There’s a persistent myth, embraced by many American liberals, that Republicans are divisible into Bad Extremists and Good Civil Moderates. As Prager points out, this leads to the whitewashing of Nikki Haley’s record. It’s also what leads people like progressive commentator Robert Reich to praise someone like Liz Cheney, who has just as “extreme” a vision for the country as Donald Trump but who thinks the president ought to be someone more like her father, Darth Vader. (Sorry, Dick Cheney.) We can witness this myth in “Bush nostalgia,” which is when Democrats say “Gosh, the Republicans are so crazy these days, I actually look fondly back on George W. Bush.” (“You Guys, I’m Starting To Miss Dubya.”) But Bush was a Christian nationalist (just like Mike Johnson), a man who took his orders from God and, according to the Sierra Club, “[undid] decades if not a century of progress on the environment.” Note that the New York Times editors suggest there’s been a “slide” from Reagan to Mike Johnson. But as I’ve written before, a look at Ronald Reagan’s record reveals that it was plenty “extreme” itself, and it’s notable that the fundamental change that the Times cites is the loss of Reagan’s unwillingness to criticize fellow Republicans—in other words, it’s less that they’ve become more “extreme” than that they’ve become less civil. 

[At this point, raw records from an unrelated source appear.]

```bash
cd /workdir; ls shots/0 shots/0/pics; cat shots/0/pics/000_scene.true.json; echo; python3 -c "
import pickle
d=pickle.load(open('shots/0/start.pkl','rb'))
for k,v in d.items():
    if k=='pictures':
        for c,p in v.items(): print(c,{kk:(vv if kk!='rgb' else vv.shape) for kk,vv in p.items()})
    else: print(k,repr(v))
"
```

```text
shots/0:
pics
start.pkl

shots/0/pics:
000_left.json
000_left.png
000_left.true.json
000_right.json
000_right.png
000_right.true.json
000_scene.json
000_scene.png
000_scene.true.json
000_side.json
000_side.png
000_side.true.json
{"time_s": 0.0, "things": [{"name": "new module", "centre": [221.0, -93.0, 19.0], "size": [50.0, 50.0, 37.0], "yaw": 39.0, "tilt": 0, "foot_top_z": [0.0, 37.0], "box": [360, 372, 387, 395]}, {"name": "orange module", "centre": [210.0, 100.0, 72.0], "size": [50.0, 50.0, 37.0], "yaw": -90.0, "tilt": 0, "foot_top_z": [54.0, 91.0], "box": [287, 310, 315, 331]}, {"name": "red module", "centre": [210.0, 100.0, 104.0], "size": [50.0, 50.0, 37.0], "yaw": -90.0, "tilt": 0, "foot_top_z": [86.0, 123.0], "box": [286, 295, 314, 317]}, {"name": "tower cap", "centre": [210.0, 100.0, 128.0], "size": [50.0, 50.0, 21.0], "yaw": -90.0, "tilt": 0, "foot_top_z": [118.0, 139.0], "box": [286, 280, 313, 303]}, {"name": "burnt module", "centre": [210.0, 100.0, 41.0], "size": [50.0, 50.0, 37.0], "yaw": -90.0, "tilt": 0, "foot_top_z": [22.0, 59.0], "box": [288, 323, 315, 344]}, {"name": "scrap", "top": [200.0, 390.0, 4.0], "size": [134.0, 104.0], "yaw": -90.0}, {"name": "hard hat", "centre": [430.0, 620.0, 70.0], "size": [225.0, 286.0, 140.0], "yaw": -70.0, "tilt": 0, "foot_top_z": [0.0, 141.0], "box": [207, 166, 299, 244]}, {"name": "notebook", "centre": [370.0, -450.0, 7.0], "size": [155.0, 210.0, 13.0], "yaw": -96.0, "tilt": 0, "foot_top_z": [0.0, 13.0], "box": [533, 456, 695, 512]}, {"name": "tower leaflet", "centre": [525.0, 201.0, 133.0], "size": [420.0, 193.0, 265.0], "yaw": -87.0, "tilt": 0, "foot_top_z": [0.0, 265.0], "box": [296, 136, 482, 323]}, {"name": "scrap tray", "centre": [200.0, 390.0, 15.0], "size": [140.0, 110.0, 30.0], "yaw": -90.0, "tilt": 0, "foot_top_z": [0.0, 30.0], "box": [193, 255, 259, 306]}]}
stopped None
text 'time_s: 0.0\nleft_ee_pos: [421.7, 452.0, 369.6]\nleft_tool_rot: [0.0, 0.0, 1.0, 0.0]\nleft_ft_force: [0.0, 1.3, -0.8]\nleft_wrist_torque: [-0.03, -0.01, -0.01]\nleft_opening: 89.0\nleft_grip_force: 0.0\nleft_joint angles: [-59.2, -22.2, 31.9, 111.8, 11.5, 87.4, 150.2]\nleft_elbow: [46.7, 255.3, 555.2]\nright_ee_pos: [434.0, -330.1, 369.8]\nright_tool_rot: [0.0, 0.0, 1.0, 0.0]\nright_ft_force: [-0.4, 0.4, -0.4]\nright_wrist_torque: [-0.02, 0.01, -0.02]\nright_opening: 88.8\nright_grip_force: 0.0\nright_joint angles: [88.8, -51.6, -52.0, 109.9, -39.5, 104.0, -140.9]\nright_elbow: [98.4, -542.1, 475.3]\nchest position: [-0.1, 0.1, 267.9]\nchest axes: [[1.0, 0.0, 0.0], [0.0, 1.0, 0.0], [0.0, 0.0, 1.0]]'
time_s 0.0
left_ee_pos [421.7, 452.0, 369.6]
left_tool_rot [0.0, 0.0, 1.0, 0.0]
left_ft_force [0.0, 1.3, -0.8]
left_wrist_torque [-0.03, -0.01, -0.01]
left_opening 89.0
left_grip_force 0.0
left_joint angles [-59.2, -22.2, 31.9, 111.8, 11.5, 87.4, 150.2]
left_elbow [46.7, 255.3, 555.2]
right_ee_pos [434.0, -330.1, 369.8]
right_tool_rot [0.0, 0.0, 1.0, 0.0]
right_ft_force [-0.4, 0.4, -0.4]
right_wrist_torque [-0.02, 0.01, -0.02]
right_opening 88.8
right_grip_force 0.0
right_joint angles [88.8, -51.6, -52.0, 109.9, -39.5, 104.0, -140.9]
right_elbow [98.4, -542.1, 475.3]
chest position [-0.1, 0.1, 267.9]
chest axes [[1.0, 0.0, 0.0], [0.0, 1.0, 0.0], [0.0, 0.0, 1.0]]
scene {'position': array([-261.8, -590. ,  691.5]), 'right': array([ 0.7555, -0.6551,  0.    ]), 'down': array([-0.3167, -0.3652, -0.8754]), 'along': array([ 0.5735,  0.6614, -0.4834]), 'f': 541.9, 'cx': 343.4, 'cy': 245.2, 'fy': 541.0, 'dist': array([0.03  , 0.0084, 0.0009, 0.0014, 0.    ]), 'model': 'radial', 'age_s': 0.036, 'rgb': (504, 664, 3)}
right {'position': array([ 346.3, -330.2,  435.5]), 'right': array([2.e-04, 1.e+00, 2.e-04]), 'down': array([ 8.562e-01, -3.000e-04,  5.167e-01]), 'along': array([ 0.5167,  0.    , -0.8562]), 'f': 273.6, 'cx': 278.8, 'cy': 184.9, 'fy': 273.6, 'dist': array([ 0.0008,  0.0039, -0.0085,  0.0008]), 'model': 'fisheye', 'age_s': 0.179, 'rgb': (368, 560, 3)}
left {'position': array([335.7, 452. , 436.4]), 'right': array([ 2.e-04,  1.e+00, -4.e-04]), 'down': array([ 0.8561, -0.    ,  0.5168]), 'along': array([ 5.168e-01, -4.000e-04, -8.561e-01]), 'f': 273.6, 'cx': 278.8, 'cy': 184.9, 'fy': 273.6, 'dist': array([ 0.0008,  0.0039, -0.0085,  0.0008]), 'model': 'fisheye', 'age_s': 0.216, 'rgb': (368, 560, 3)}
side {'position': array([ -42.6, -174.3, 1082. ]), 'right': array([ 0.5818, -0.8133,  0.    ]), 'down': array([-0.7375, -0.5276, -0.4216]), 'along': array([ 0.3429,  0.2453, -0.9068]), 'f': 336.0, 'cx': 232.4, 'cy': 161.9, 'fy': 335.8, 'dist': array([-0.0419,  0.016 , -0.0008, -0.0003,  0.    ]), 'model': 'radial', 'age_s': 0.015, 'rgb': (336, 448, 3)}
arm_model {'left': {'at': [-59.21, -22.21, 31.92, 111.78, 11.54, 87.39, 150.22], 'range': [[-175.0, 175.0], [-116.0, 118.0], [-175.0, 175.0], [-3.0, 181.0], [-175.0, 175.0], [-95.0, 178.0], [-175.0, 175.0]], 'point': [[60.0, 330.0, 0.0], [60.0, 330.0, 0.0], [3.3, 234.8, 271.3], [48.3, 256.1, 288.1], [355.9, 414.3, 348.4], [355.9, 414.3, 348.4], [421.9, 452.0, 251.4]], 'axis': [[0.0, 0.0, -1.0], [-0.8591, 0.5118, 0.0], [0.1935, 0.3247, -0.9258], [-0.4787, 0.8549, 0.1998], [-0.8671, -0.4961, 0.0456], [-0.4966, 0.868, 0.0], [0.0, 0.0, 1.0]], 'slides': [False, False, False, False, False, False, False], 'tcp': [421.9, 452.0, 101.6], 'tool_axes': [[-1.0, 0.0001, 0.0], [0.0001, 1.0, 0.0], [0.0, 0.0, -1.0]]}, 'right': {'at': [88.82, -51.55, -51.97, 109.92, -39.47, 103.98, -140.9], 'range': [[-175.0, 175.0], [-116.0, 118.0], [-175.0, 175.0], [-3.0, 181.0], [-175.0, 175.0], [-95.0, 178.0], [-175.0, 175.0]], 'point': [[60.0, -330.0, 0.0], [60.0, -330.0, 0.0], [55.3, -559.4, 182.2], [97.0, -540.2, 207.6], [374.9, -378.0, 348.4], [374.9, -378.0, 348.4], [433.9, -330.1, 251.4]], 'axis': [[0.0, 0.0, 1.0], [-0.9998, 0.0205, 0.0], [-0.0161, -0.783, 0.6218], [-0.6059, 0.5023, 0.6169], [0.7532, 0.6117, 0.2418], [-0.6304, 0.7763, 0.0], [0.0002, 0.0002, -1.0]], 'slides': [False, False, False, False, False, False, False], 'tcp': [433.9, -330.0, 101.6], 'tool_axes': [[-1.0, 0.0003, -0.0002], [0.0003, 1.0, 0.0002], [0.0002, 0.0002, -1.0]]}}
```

Given the urgency of the threat of climate catastrophe, and the Republican Party’s unified commitment to worsening the problem, I tend to agree with Noam Chomsky’s verdict that the Republican Party is the “most dangerous organization on Earth.” Notably, he said that at a time when ISIS were a major threat, but he explained that in terms of the ultimate harm caused, the Republicans easily qualified as being worse than ISIS

“Is ISIS dedicated to trying to destroy the prospects for organized human existence? What does it mean to say, not only are we not doing anything about climate change, but we are trying to accelerate the race to the precipice.”

When we zoom out, I don’t think the Republicans’ choice of speaker tells us terribly much. Kevin or Jim or Steve or Mike—the similarities are far more important than the differences. Yes, Mike Johnson has even worse quotes about LGBTQ people than many other Republicans and wants to criminalize gay sex. But the war on LGBTQ people is a nationwide project of the Republican Party. If other Republicans were substantially opposed to it, they would switch parties, or at the very least speak out against it.

The election of Johnson actually exposes how absurd the whole idea of a subgroup of Republican “extremists” is. All the Republicans voted for him! If he’s part of an “extreme wing,” then that “wing” has officially ceased to be a wing. It’s the whole party, and it’s time to stop trying to parse the tiny differences between the Republicans who are louder about their mission to build a theocracy and wreck the Earth versus the ones that are slightly quieter about it.